Domuz: Ich empfinde das Werk „Cleopatra“ von Alexandre Cabanel aus dem Jahr 1887 als besonders ansprechend, da es zahlreiche Themen behandelt. Es ist ein herausragendes Beispiel der französischen Historienmalerei des 19. Jahrhunderts. Das Werk vereint traditionelle Kompositionsprinzipien mit orientalistisch geprägten Bildmotiven, um Kleopatra als ambivalente Figur zwischen politischer Autonomie und individuellem Schicksal zu inszenieren. Die Darstellung verweist subtil auf ihren Suizid durch Gift, der als Symbol moralischer Verantwortung und politischer Transformation gelesen werden kann. Zugleich reflektiert das Gemälde koloniale Diskurse sowie die facettenreiche europäische Erinnerungskultur. Kleopatra wird als Sinnbild weiblicher Herrschaft und kultureller Fremdheit stilisiert. 

An der Geisteswissenschaftlichen Fakultät besteht der Schwerpunkt „Transmediterrane Verflechtungen“. Welche Rolle spielt dieser Bereich über den Mittelmeerraum in Ihrer Arbeit?
Domuz: Der Schwerpunkt ist für meine Arbeit zentral. Denn Kleopatras Leben und Wirken steht exemplarisch für die kulturellen, politischen und sozialen Verbindungen im Mittelmeerraum. Als letzte Königin des Ptolemäerhauses war sie nicht nur ägyptische Herrscherin, sondern zugleich griechisch-makedonischer Abstammung, römische Bündnispartnerin, die Geliebte römischer Führer und ein Teil eines weitreichenden politischen Netzwerks. Kleopatras Leben war also geprägt von transmediterranen Beziehungen.

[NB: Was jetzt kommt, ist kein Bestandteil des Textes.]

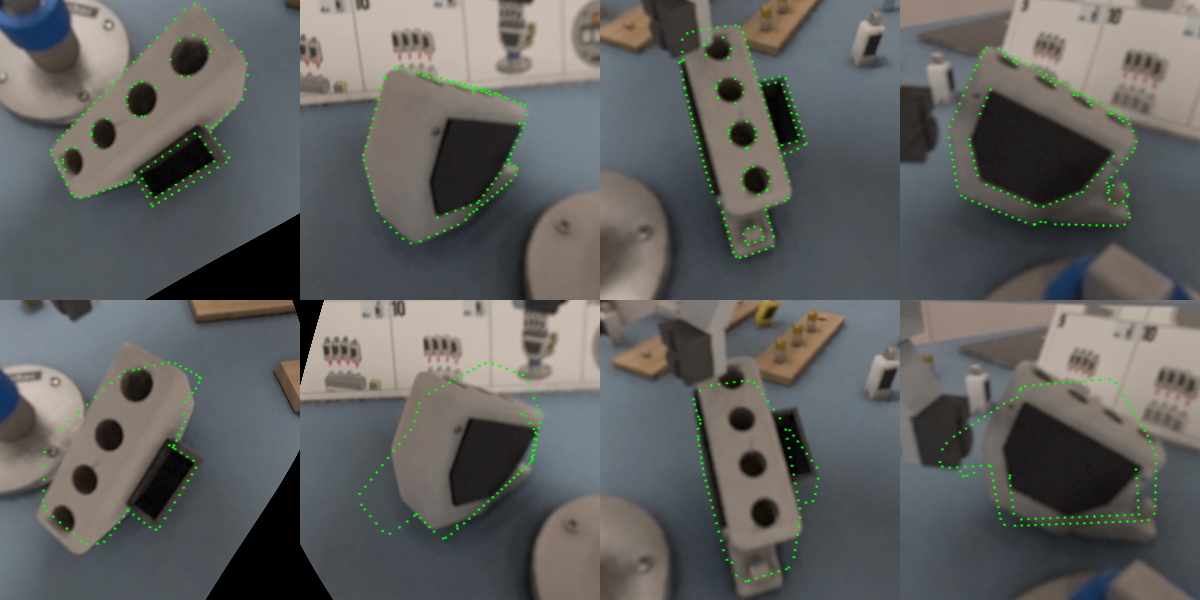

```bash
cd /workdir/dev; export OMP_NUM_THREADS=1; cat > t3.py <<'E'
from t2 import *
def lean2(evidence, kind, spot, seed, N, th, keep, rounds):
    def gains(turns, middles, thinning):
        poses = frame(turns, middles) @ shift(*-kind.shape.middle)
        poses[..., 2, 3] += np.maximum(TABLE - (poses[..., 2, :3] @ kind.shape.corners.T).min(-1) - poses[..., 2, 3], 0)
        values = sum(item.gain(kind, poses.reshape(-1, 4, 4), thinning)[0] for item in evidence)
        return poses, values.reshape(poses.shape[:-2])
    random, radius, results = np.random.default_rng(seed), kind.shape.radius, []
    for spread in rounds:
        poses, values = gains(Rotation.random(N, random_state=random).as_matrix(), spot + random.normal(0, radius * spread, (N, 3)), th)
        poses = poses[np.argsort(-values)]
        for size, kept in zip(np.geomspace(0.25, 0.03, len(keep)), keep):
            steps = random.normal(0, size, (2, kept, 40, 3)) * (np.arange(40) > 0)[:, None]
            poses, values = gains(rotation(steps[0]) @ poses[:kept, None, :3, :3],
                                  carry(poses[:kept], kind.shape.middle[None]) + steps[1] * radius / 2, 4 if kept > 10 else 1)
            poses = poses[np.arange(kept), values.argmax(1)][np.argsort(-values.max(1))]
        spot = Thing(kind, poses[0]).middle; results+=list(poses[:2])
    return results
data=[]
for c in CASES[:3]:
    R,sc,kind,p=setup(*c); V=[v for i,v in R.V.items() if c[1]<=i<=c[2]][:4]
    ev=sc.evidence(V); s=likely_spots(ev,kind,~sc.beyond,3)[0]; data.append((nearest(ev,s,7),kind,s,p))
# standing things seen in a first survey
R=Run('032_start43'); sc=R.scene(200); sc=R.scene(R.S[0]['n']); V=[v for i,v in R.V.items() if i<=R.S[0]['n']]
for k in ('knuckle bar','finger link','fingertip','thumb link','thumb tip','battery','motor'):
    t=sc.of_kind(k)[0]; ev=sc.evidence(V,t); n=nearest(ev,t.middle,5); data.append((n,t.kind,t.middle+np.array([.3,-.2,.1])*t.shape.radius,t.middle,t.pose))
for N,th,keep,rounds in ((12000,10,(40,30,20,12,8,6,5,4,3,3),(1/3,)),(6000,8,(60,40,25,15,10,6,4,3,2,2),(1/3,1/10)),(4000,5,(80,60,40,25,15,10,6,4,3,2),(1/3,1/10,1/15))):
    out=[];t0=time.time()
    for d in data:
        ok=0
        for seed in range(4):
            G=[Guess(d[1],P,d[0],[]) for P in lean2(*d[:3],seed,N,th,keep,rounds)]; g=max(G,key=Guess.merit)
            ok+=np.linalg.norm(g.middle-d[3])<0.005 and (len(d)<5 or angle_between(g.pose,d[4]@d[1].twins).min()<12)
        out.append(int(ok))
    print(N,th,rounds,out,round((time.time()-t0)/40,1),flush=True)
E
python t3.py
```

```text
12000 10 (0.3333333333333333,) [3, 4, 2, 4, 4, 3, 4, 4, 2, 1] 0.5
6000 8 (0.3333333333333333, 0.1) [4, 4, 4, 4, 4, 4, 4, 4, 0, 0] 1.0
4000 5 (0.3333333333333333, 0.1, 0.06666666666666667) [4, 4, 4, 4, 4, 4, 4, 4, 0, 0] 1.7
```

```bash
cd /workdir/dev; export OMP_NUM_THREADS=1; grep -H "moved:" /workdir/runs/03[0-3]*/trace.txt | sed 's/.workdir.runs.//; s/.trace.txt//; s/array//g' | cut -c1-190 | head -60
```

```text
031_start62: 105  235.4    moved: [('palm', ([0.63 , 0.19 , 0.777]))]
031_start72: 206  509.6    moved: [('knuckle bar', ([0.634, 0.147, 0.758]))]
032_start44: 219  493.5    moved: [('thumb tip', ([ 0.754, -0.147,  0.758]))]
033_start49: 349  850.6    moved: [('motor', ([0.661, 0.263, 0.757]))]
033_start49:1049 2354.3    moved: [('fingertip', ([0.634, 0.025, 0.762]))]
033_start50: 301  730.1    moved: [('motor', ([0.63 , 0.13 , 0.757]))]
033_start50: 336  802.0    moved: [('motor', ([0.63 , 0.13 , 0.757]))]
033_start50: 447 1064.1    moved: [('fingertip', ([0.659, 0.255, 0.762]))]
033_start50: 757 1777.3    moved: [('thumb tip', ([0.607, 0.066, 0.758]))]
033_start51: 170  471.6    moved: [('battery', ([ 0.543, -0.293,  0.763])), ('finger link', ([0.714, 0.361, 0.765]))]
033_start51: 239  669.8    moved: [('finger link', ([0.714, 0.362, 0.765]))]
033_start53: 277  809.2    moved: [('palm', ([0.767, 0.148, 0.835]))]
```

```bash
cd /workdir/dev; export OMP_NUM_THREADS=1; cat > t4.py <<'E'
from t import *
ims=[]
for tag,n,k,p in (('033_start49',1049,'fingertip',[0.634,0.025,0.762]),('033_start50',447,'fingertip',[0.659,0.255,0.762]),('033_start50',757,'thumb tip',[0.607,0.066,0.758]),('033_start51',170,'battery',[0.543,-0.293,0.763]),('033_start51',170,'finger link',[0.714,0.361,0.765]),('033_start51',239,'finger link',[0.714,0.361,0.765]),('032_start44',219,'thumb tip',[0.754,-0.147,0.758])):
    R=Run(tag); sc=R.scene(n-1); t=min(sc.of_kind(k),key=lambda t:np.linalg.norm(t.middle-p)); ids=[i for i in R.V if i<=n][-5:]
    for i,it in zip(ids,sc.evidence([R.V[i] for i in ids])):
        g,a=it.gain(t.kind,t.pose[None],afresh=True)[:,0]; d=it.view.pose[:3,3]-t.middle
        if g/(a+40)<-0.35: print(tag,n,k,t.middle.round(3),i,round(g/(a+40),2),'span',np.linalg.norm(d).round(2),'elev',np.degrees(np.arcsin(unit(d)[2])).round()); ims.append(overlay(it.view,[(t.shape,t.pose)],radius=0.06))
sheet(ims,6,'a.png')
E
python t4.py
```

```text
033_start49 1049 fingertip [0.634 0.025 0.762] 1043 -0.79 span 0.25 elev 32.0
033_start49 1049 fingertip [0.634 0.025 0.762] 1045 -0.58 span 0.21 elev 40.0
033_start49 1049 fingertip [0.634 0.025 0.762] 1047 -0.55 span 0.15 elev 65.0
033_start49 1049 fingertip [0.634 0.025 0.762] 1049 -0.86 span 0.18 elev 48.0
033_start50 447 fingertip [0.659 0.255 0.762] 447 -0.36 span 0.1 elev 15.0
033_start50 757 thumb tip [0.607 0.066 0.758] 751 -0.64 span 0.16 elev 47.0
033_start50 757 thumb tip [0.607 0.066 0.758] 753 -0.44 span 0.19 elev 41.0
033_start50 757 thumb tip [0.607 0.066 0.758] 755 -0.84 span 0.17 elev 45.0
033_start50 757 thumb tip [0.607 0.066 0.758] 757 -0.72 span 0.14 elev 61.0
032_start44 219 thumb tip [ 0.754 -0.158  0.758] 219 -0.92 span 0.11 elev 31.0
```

Sie sind zusätzlich zu Ihrer Dissertation am Institut für Unternehmensrecht und Internationales Wirtschaftsrecht beschäftigt. Fließen die Rechtswissenschaften in Ihre Forschungsarbeit über Kleopatra ein? 
Domuz: Möglicherweise ergibt sich daraus ein Aspekt. In meiner Forschung zu Kleopatra eröffnen sich durch die Einbeziehung rechtswissenschaftlicher Perspektiven zusätzlich wertvolle zusätzliche Einsichten. Generell finde ich es spannend, Kunstgeschichte mit Recht zu verbinden. Aus diesem Grund habe ich mich entschlossen, auch noch Rechtswissenschaften zu studieren.